Technologies for genetic testing have been well developed and applied in academic and clinical research projects. In fact, the term "testing" is by far too generic to use in any research context because there are many ways to dig into someone's personal genetic/metabolic profile. In a research lab, a wide variety of techniques are available from full genome sequencing (3 billion base pair analysis) to simple diagnostic assays for single (solo; uno; one) base pair mutations (single nucleotide polymorphisms, SNPs). In between there are a variety of protein detection methodologies, gene expression measurements, mRNA (transcriptome) profiling, and biochemical metabolite (pathway) assays.

In the public realm, there are a variety of genetic testing companies operating commercial services, like 23andMe, FamilyTreeDNA, ConnectMyDNA, among others.
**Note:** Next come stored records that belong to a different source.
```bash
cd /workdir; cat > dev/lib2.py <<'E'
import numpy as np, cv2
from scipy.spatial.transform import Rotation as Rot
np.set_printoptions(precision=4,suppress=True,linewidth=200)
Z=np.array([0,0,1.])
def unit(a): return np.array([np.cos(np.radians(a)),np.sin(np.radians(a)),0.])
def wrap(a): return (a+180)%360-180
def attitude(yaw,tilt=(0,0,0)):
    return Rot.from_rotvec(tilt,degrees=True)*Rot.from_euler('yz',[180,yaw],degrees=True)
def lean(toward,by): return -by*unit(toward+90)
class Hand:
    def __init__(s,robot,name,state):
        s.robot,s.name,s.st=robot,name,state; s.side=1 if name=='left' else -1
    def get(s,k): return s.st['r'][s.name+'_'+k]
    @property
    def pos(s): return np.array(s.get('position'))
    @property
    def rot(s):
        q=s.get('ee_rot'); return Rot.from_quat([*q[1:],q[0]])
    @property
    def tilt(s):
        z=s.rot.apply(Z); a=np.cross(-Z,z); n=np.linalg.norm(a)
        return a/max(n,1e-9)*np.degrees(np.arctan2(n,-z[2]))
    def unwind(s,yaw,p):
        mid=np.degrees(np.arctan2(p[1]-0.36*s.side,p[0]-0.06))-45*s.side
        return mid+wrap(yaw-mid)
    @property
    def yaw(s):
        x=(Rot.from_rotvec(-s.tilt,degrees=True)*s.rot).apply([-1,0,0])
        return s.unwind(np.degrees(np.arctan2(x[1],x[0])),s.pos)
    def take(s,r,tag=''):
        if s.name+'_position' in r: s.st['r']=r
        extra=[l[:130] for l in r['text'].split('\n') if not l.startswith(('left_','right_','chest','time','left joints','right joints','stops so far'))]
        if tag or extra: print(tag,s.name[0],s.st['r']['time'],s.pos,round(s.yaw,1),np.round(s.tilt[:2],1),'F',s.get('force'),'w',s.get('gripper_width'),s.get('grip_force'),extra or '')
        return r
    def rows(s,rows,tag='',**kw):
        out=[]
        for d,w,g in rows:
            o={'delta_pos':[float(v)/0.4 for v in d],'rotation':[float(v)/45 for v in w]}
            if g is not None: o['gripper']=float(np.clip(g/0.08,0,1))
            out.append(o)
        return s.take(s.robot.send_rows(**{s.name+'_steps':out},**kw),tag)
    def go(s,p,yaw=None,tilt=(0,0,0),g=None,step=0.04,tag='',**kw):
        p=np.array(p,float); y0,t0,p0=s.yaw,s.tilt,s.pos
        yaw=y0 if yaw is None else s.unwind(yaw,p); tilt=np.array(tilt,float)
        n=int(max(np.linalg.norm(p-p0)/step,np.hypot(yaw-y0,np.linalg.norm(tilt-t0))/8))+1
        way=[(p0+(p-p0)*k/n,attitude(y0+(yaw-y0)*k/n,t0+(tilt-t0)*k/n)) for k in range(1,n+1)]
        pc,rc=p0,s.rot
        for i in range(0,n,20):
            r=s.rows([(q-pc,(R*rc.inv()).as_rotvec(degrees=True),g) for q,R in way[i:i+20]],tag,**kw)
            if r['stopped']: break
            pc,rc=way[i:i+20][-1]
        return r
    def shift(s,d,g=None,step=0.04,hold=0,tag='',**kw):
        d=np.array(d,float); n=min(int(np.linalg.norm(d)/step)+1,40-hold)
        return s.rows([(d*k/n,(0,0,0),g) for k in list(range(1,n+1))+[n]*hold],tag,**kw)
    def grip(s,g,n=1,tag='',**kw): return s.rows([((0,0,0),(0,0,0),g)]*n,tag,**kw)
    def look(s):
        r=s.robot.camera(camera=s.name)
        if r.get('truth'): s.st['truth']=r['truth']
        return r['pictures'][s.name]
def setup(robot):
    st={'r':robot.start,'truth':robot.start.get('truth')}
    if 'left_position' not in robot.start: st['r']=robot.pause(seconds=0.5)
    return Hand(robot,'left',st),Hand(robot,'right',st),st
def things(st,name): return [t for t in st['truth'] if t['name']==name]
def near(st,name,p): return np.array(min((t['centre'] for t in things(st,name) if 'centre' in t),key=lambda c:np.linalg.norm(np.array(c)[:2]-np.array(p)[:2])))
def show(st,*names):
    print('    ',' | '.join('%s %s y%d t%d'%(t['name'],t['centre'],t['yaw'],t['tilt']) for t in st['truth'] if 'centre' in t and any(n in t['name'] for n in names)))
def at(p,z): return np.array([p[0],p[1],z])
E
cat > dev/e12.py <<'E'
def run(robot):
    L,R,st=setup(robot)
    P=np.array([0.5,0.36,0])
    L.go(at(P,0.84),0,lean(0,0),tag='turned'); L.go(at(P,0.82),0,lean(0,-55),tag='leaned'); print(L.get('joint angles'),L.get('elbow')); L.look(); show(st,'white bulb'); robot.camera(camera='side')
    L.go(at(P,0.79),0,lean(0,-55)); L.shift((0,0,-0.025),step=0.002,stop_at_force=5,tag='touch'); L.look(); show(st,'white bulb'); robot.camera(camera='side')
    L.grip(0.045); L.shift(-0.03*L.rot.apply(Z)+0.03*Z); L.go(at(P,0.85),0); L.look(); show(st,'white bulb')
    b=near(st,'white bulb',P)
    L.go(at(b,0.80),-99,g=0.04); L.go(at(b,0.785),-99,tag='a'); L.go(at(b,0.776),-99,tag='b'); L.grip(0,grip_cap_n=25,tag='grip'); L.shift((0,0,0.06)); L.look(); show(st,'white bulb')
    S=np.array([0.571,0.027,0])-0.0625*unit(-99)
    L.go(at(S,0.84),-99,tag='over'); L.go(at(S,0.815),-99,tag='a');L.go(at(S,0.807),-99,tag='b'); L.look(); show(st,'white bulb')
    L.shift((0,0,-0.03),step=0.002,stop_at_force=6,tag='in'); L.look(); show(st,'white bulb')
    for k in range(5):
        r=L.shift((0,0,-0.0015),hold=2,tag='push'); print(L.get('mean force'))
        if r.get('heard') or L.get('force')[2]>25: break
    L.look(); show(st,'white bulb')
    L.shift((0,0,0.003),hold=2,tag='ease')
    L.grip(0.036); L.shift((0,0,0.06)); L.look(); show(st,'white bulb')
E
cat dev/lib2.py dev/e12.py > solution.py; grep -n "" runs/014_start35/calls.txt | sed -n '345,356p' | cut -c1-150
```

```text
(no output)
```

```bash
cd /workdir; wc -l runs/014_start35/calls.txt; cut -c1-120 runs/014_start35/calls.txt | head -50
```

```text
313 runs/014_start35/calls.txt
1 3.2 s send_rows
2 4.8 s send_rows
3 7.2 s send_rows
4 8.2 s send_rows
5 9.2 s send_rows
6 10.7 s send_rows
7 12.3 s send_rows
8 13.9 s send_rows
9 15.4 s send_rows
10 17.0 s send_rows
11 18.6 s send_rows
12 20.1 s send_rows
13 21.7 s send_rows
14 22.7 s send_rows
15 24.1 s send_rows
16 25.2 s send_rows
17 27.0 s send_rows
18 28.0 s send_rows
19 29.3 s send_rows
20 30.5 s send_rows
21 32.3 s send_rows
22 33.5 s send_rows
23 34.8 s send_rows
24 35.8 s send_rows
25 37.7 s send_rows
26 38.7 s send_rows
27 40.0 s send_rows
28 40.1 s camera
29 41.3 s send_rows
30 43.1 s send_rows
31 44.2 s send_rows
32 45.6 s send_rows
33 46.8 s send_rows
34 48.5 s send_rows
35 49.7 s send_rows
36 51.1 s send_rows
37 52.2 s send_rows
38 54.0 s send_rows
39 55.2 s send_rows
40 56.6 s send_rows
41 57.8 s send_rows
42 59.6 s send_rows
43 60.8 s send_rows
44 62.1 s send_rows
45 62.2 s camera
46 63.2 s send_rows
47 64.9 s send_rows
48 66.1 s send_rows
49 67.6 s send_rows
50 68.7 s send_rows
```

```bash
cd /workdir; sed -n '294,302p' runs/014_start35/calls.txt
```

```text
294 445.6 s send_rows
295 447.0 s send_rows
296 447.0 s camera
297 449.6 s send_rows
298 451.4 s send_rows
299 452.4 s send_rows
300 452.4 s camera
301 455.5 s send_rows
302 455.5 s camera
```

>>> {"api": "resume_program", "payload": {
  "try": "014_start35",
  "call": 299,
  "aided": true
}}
The state of the personal genetic testing field is almost entirely dominated by companies like these that offer direct consumer assays for a pool of SNP sites (single nucleotide mutations) that are known to be indicative of some disease risks, or are known to be informative in segregating human populations (mapping genealogical or ancestral lineages).

Here's where the consumer disconnect begins: caveat emptor. Although, academic and clinical researchers are bombarding the general public with amazing technological discoveries in health and medicine (think Nobel prizes), there is a growing disconnect between public perception and research practice. Yes, researchers can sequence and compile a bacterial genome in just a fews days; but no, most commercial genetic "testing" companies do not do any direct DNA sequencing. Instead, they utilize SNP targeted assays.

Now these SNP assays are really good at doing what they do. These are powerful tools. But the information they reveal about a person represents a very small, infinitesimal fraction of that person's genetic information. We are somewhat casual about this very low-level of private, direct-to-consumer, genetic "testing" because this simple information is manageable. However, in the near future, genetic testing services will be offering more and more depth in actual DNA sequence information from an individual. We need to start shifting the public perspective away from a casual, almost touristic fascination with genetic testing to a more serious realization of the depth, power and necessity for privacy in handling personal DNA data.